For the study, the team tested its device on 576 women distributed between Chicago and Lusaka, Zambia. The reason for such geographic diversity in the study areas is that the researchers wanted to account for differing access to health care resources. Lower-income countries frequently have little access to any pregnancy monitoring, and it is difficult to bring conventional systems to these locations on account of the systems' weight and power usage.
After confirming that their devices could work even in areas with fewer resources, the researchers partnered with the Bill & Melinda Gates Foundation to deploy the device around the world, starting with hospitals in Zambia, Ghana and India.
"Childbirth can be a dangerous and traumatic event, even in the best of circumstances where parents have access to the most advanced systems available in health care," said co-senior author John A. Rodgers, director of the Querrey Simpson Institute for Bioelectronics at Northwestern University. "Inadequate equipment and insufficient health care personnel can create significant challenges. Our technologies have powerful potential in these contexts."
Rogers also led the device development at Sibel Health, an offshoot company of Northwestern that is now commercializing the monitors. The researchers hope that commercial availability of such a noninvasive system will make pregnancy monitoring a more routine procedure throughout all pregnancies.
"I think this monitoring can be universal, whether you're having a really healthy pregnancy versus one that [is] high-risk," Xu said.
With this device in the books as a success, the team is continuing to expand the scope of what its technology can do, collaborating with the U.S. Department of Defense to develop new COVID-19 monitoring systems. The team also won an award from Nature last year for applying the technology to monitoring newborns.
"At the end of the day, I think we're trying to revolutionize medical monitoring across the board," Xu said.

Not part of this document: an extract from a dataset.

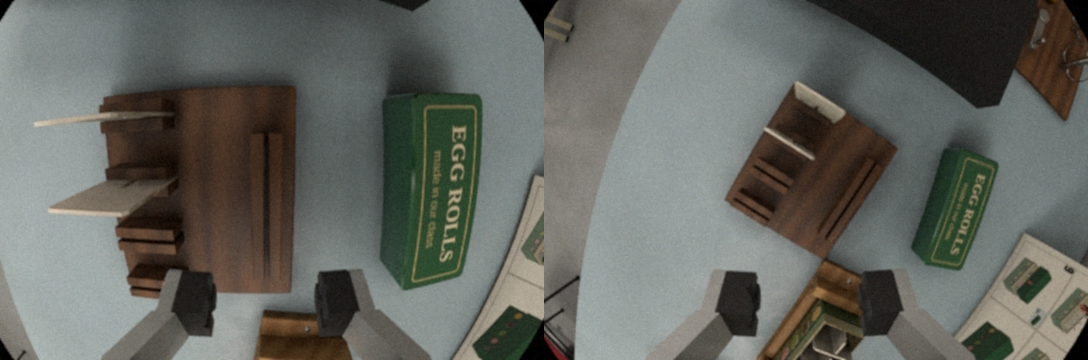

The study, "Comprehensive pregnancy monitoring with a network of wireless, soft, and flexible sensors in high- and low-resource health settings," published May 10 in PNAS, was authored by Dennis Ryu, Dong Hyun Kim, Jong Yoon Lee, Ha Uk Chung, Jingyue Cao, Elena Kulikova, Hajar Abu-Zayed, Rachel Lee, Marc Hill, JooHee Lee, Edward Kim, Yerim Park and John A. Rogers, Sibel Inc.; Joan T. Price and Jeffrey S. A. Stringer, University of North Carolina at Chapel Hill; Emily Allen, Jessica R. Walter, Hyoyoung Jeong, Knute L. Martell, Michael Zhang, Brianna R. Kampmeier, Hokyung Jang, Hany Arafa, Claire Liu, Amy S. Paller, Ashish Premkumar, William A. Grobman and Shuai Xu, Northwestern University; Maureen Chisembele and Bellington Vwalika; University of Zambia; and Ntazana Sindano and M. Bridget Spelke, University of North Carolina Global Projects-Zambia.